This “anti-colonial” and “anti-imperial” tribunal will inspire anti-Jewish prejudice
March 26, 2009 12:58There is something distinctly menacing about the speech made by film director Ken Loach at the launch, in Brussels earlier this month, of the so-called Russell Tribunal on Palestine.
The Russell Tribunal was established in the late 1960s by the philosopher Bertrand Russell. Its aim was to investigate war crimes alleged to have been committed by the Americans in Vietnam. It was asked to widen its inquiries to cover war crimes allegedly committed by the Communist regime of North Vietnam and by that regime’s client army that operated in South Vietnam. It refused to do so.
Composed largely of left-wing intellectuals, it took the view that any so-called crimes committed by Communist operatives (for instance, their well-documented persecution of Christians) were merely part of the supremely important struggle against imperialism and colonialism and thus required no investigation.

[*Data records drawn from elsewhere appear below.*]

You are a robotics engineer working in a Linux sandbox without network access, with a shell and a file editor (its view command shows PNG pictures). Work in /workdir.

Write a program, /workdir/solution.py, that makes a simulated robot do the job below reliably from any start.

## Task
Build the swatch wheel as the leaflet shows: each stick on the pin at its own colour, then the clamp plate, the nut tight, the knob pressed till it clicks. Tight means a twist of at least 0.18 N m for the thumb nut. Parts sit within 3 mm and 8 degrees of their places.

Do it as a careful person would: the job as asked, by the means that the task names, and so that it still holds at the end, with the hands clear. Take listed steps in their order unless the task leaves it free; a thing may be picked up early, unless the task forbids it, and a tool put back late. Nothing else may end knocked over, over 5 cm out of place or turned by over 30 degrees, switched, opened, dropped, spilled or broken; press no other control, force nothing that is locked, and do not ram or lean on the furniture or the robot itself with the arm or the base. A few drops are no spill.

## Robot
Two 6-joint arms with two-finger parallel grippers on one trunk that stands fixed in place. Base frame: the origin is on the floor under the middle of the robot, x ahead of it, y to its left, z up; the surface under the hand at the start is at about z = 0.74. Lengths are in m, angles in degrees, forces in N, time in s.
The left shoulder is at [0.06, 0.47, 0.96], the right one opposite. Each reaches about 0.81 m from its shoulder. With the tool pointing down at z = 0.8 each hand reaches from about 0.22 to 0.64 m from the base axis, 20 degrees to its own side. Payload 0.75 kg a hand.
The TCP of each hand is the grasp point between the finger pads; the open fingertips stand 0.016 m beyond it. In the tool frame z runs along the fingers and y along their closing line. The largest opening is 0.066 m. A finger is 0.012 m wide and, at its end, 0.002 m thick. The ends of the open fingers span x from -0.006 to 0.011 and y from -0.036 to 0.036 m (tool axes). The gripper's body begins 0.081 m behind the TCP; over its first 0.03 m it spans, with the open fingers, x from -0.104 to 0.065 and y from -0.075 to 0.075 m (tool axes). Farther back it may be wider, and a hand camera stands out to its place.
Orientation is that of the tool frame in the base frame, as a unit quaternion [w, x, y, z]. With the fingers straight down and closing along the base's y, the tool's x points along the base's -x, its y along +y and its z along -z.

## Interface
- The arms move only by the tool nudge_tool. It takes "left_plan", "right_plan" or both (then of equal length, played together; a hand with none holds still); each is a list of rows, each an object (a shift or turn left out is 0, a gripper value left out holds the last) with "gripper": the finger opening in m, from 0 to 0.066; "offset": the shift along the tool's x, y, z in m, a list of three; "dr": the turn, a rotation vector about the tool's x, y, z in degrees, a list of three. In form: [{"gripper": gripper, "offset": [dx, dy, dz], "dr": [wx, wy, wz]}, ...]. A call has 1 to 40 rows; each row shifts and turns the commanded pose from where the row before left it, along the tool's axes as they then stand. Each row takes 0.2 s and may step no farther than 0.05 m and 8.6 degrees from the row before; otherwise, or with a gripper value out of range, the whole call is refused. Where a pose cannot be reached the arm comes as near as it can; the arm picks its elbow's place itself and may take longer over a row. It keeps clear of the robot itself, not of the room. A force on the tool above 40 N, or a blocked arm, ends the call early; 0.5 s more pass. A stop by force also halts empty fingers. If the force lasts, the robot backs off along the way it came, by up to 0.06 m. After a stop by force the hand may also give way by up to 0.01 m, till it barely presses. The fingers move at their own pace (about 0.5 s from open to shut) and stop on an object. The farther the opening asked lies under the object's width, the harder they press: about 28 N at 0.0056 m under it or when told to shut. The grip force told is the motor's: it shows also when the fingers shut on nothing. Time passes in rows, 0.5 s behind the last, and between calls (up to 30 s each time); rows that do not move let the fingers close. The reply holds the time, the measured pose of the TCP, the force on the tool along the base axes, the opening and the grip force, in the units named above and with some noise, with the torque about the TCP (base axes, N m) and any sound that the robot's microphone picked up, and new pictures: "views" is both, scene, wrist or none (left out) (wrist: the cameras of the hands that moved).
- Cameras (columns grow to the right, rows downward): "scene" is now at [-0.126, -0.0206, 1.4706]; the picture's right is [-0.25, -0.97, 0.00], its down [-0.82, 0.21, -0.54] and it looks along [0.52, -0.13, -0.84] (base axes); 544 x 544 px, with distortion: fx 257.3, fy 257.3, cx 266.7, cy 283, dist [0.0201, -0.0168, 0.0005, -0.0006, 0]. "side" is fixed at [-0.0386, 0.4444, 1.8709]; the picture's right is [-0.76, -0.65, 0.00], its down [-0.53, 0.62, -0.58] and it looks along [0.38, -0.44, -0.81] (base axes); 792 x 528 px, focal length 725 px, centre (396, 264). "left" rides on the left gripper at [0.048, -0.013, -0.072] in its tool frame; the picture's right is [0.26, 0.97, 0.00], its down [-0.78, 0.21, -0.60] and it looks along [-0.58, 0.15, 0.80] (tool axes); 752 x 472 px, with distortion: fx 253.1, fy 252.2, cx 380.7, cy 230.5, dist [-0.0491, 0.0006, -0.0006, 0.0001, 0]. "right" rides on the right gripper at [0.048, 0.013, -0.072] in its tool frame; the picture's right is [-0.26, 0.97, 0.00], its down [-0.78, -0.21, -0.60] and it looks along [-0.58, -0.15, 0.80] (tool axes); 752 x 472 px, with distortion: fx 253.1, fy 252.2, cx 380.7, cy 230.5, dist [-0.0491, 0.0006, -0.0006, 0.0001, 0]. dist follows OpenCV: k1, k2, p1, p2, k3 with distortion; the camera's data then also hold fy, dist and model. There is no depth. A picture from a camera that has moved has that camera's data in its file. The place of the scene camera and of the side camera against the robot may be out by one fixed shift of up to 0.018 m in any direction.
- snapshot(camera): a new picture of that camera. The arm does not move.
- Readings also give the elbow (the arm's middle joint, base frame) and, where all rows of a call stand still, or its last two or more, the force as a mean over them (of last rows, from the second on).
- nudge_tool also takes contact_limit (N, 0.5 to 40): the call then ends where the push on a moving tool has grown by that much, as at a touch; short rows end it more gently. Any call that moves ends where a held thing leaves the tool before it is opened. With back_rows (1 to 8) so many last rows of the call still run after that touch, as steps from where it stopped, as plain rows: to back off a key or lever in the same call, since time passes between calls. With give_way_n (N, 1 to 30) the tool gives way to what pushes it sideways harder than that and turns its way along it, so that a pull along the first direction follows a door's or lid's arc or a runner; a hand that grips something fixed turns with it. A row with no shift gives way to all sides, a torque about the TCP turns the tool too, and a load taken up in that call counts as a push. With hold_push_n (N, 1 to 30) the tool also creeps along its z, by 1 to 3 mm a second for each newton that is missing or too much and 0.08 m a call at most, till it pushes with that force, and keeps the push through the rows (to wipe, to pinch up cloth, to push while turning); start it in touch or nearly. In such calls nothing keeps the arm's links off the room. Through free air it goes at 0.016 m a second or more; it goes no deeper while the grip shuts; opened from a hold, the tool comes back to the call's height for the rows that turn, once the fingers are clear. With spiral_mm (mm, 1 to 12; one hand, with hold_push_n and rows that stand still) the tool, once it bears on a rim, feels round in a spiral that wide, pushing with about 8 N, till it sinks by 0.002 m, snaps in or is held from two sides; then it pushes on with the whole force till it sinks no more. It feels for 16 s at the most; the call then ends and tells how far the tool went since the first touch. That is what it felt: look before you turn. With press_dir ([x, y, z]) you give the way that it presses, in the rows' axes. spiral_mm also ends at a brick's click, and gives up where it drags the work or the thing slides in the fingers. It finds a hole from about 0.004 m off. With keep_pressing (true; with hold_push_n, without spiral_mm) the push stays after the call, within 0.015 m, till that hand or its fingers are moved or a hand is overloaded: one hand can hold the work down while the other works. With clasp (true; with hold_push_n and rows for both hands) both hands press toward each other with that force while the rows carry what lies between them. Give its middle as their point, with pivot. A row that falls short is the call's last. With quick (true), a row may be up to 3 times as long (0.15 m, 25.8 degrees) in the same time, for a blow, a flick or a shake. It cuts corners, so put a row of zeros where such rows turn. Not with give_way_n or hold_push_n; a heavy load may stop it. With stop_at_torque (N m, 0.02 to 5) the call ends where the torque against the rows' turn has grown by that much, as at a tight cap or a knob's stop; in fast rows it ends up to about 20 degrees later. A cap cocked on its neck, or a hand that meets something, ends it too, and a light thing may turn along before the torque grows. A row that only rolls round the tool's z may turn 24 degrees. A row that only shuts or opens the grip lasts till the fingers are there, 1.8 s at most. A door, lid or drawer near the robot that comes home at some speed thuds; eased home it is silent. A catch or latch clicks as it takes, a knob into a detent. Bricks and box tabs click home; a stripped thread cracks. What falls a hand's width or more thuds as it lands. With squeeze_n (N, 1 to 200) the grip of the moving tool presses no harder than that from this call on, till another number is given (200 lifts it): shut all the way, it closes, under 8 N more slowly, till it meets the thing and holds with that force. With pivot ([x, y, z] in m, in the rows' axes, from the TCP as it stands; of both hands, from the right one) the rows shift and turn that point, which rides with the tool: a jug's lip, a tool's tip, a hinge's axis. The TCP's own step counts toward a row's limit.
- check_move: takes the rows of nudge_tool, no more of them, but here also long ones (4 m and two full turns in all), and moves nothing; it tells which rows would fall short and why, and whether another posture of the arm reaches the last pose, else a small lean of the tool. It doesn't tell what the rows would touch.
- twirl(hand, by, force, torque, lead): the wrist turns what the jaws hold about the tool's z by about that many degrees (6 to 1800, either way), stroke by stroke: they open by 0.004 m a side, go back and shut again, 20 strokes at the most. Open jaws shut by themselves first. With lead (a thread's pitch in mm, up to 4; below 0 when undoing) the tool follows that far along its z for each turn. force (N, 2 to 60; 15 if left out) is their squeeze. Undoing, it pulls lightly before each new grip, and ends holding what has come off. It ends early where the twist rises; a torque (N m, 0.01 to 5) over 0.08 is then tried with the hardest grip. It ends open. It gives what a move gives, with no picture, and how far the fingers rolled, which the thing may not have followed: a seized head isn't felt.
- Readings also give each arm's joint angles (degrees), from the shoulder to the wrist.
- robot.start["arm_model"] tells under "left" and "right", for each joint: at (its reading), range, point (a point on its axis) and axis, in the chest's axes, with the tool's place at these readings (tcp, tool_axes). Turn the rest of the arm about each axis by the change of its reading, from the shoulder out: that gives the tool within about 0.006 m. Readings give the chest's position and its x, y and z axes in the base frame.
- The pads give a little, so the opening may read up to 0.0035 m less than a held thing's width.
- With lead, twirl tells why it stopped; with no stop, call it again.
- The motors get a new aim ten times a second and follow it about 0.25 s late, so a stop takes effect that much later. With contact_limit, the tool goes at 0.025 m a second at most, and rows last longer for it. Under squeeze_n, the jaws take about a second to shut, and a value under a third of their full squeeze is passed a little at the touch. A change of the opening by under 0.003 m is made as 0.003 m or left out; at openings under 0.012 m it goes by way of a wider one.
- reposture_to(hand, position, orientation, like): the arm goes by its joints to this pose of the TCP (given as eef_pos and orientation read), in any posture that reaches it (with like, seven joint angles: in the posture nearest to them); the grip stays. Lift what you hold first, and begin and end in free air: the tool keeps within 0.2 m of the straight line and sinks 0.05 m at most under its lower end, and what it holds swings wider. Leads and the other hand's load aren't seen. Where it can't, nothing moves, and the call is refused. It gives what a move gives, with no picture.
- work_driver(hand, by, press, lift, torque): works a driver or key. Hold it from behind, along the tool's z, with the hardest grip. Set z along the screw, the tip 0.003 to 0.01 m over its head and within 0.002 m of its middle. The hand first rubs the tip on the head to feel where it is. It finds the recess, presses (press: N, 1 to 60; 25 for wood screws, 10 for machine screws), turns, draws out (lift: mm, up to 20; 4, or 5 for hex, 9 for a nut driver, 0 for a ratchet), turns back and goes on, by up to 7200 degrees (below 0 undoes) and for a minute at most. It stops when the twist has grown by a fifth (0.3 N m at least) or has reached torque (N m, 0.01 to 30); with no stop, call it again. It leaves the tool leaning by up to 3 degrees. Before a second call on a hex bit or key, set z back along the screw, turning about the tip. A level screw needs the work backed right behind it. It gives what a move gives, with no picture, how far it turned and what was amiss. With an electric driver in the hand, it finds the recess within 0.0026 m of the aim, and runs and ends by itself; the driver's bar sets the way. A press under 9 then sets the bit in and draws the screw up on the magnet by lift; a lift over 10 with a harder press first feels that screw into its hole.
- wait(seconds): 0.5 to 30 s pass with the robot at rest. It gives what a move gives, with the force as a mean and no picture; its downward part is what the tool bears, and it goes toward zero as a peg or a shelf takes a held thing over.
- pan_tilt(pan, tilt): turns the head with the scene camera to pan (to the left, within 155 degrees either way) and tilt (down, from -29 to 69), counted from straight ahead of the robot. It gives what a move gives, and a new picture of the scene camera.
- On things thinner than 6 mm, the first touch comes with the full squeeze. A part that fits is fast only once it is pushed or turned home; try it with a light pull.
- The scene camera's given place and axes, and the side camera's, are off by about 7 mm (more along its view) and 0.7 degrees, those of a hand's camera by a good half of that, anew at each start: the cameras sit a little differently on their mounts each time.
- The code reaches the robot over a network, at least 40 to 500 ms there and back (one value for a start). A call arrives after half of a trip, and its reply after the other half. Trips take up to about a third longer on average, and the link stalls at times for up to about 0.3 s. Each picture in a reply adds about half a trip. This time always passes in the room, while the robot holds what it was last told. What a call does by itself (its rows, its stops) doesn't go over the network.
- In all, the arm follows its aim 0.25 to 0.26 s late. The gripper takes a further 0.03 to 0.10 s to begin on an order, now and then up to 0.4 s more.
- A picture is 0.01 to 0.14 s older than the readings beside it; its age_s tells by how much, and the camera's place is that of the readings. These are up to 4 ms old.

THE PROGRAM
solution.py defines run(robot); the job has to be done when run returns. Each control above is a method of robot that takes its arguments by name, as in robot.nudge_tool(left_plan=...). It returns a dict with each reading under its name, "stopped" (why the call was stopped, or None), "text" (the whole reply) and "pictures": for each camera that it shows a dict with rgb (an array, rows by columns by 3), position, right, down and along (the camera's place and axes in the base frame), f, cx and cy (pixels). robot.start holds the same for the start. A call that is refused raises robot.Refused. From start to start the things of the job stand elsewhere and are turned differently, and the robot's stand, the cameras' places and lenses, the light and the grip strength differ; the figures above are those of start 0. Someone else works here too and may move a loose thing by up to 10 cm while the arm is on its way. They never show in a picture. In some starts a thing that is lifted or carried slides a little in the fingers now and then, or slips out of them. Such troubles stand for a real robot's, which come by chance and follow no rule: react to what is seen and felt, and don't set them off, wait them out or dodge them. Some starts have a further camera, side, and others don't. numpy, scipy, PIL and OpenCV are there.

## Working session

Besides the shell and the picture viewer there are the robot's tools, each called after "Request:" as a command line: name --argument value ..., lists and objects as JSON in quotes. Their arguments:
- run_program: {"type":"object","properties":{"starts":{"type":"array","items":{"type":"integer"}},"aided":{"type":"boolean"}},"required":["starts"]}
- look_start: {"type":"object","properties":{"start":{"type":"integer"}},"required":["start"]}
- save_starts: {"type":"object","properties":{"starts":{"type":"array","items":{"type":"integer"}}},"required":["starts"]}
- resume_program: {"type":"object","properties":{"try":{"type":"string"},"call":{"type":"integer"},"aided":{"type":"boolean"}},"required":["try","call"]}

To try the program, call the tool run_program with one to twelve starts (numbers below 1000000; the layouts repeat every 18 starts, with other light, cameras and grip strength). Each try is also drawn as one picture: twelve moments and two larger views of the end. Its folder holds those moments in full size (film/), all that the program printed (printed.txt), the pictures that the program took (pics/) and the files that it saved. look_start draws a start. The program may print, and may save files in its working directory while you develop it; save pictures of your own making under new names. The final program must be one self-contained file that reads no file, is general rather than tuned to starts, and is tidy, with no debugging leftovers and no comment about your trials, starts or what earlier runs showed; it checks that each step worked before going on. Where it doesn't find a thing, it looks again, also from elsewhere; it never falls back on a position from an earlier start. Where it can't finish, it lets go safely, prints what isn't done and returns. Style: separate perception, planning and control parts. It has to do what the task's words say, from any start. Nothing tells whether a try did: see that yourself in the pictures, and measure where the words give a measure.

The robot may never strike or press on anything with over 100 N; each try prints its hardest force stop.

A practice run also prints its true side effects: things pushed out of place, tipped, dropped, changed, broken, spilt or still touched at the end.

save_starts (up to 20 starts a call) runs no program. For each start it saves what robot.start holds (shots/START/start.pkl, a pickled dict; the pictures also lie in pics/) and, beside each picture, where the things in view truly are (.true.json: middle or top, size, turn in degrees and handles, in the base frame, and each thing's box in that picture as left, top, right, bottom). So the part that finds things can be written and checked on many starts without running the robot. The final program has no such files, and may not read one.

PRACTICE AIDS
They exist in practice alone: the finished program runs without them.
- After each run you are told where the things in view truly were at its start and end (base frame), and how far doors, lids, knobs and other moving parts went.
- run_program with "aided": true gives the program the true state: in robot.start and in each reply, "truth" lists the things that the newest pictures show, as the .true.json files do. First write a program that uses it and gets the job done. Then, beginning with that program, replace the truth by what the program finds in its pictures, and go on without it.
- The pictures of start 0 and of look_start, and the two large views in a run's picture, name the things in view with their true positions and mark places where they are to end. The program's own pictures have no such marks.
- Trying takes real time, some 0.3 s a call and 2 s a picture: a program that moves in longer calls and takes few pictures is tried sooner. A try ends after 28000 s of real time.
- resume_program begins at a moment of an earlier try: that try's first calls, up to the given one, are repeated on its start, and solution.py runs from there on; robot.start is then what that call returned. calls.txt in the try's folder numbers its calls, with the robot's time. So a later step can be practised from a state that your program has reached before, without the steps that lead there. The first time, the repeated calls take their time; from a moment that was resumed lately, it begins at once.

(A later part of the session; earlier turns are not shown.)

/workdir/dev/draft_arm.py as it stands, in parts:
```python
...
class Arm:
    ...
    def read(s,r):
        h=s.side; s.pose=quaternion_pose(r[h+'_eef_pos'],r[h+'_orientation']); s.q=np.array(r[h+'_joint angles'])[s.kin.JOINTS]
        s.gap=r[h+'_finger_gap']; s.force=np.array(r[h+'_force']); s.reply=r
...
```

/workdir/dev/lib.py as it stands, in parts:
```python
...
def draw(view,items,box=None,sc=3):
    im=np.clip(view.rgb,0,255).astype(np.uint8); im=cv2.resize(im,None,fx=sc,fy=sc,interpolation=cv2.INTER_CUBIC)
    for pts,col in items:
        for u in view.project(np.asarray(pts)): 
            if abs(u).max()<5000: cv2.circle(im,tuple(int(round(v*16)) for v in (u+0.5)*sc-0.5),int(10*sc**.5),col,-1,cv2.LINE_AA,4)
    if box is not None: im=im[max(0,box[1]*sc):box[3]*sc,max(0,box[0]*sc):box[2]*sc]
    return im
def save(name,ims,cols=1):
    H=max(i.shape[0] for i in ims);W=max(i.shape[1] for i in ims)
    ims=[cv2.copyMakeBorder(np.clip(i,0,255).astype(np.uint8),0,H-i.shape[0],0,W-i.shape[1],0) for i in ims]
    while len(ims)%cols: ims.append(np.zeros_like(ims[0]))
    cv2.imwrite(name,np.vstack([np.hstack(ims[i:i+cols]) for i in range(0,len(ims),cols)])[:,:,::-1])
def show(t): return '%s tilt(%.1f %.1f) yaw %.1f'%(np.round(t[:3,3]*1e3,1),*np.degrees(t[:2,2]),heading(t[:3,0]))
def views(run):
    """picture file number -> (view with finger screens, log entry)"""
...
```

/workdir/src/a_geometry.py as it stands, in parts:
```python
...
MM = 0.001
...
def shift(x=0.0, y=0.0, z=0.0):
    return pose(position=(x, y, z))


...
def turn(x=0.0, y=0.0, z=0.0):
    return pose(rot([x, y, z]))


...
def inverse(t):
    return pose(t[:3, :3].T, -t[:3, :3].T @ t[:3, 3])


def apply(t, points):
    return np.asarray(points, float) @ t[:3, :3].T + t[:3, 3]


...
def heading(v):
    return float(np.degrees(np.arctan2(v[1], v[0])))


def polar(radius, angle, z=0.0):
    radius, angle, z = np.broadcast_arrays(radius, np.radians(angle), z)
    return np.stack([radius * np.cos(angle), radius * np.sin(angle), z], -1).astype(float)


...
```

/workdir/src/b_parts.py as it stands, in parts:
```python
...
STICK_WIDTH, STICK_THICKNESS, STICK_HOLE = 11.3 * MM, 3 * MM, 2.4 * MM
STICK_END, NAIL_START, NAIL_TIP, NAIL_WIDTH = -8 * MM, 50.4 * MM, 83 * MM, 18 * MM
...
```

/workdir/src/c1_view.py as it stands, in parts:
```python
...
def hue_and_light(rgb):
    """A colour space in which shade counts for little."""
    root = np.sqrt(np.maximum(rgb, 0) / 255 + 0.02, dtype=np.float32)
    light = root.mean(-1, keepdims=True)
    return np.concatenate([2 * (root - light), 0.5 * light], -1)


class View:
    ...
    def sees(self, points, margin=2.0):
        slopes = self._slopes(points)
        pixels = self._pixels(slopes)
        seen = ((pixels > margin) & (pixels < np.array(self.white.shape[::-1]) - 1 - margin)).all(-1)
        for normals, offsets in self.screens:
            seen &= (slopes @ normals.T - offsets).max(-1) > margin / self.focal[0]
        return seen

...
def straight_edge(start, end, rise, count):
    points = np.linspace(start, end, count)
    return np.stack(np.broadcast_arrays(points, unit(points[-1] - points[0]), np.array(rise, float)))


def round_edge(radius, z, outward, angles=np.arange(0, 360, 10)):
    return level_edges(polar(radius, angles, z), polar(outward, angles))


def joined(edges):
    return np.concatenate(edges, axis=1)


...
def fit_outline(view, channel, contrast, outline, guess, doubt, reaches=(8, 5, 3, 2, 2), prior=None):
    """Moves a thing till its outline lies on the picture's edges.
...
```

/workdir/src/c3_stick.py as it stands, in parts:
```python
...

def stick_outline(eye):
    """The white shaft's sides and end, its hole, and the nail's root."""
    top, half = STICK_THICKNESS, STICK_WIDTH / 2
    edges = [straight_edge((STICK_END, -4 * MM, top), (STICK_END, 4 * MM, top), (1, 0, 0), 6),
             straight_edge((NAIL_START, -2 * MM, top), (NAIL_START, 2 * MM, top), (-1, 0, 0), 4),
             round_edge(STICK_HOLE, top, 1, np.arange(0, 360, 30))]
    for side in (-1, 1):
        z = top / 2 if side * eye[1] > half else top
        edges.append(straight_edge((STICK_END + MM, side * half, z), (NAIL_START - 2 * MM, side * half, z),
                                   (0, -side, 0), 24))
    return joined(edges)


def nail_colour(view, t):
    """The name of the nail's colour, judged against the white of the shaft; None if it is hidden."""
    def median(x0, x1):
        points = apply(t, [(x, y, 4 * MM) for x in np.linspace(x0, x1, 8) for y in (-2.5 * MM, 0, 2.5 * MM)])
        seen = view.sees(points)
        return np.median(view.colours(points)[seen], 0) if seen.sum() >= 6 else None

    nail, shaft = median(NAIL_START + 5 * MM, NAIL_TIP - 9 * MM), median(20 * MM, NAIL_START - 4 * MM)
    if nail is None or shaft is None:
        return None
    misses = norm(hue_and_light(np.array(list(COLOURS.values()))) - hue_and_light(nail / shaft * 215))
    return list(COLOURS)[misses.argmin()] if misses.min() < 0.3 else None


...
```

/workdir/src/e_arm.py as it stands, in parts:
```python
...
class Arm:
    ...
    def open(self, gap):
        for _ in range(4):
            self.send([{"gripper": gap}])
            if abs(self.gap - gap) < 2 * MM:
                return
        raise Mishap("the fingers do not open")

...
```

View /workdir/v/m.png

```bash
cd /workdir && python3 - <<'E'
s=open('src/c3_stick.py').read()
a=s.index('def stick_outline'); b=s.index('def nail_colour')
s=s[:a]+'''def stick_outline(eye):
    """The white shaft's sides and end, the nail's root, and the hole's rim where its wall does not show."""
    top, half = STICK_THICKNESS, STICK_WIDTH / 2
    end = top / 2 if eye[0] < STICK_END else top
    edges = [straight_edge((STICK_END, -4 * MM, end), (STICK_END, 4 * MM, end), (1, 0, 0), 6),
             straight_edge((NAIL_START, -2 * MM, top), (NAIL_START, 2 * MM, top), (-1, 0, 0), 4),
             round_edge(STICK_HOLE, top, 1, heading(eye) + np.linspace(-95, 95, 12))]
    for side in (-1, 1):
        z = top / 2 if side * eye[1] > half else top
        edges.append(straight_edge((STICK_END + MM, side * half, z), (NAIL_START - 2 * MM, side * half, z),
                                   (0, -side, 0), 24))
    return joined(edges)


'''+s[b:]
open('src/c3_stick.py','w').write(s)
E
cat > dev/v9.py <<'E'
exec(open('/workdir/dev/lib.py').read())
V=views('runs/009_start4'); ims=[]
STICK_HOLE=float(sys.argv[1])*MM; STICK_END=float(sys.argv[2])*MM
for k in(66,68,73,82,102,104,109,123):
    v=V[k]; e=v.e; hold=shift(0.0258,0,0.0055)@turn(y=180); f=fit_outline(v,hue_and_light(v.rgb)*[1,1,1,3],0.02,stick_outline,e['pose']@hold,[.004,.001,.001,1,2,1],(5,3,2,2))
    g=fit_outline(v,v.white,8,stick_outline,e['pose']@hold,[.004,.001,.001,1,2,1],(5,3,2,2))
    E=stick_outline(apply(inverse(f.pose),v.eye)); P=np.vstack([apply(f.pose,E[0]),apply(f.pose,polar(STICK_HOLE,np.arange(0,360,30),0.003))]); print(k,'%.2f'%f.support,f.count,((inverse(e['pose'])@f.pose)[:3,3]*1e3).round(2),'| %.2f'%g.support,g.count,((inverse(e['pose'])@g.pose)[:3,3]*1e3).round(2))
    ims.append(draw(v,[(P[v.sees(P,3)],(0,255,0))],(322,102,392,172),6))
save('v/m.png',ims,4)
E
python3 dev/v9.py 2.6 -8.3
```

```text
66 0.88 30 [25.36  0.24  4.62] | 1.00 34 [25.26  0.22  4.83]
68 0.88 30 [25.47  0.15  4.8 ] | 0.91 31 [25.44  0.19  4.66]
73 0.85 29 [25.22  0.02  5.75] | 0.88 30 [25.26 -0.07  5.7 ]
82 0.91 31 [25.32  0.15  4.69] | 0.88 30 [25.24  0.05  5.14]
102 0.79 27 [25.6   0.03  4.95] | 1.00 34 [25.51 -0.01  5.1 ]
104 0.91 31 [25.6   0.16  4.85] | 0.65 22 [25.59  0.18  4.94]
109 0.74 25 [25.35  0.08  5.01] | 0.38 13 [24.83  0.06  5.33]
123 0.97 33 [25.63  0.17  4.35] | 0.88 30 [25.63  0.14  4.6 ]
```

In due course, the tribunal dutifully delivered guilty verdicts against America and its allies. Of course, since the tribunal had no legal standing none of these verdicts could be enforced; the same was true of subsequent Russell Tribunals convened, with the same left-wing agenda, to investigate allegations of war crimes in Africa and South America. Each one of these investigations was little more than a kangaroo court. There was no serious attempt to present balanced arguments. The “verdicts”, pure theatre, were delivered in a blaze of publicity; then they were forgotten.
The announcement by the Bertrand Russell Peace Foundation that it was going to establish something called a “Russell Tribunal on Palestine” certainly caused me no surprise. Russell himself had initially supported the right of the Jews to have (as he wrote in 1943) “some country which is theirs.” But he gradually replaced this idealism with a visceral hostility to the state of Israel once established. Indeed, his very last public statement, made just a few days before his death in 1970, was devoted entirely to a condemnation of the Jewish state.
Little wonder, therefore, that his political heirs have called into being a tribunal that I can promise you now will be quite unremitting in its denigration and defamation of Israel, of the USA and perhaps even of the UK and other countries for supporting Israel’s right to exist. I very much doubt that there will even be so much as a passing reference to Islamic-inspired anti-Jewish prejudice or to Arab aggression against Israel — and, if there is, the excuse will be offered that they are mere concomitants of the supremely important struggle against colonialism and imperialism.
But, even as I resigned myself to the inevitable, I must confess to being gobsmacked by the remarks made by Ken Loach when this latest Russell Tribunal was launched on March 4.
Granted, Loach is well known as an opponent of Israel. A member of Respect (whose only MP is George Galloway), Loach is on record as supporting a political and cultural boycott of Israel and last year was a signatory of an open letter condemning the celebration of Israel’s 60th birthday as “tantamount to dancing on Palestinian graves.”
But what he said in Brussels went way beyond such melodramatic idiom. What he said was that “nothing has been a greater instigator of antisemitism than the self-proclaimed Jewish state itself... Until we deal with that, until that is acknowledged, then racism, I’m afraid, will be with us.”
In the first place, this statement does not accord with the facts. Report after report has shown that the rise in Judeophobia in recent years — and especially in recent months — has been triggered by Islamist rhetoric aimed as much against Jews as against Zionists – if not more so.
I can well understand Ken Loach’s annoyance that these facts do not support his theory. Anyone with an ounce of moral integrity would, in this circumstance, abandon the theory, not ignore the facts. But Loach is clearly not going to abandon the theory. To add spurious authenticity to it he made, in Brussels, this further breathtaking statement: “If there has been a rise [in antisemitism in Europe] I am not surprised. In fact, it is perfectly understandable because Israel feeds feelings of antisemitism.”
In speaking thus, Ken Loach, the much-acclaimed purveyor of “social realism” in the cinema, provided a bogus justification for physical attacks against Jewish property and Jewish persons. It was all very well for him to have added that “no one can condone violence.” What he has presented to Jew-haters everywhere is the very excuse they have been waiting for.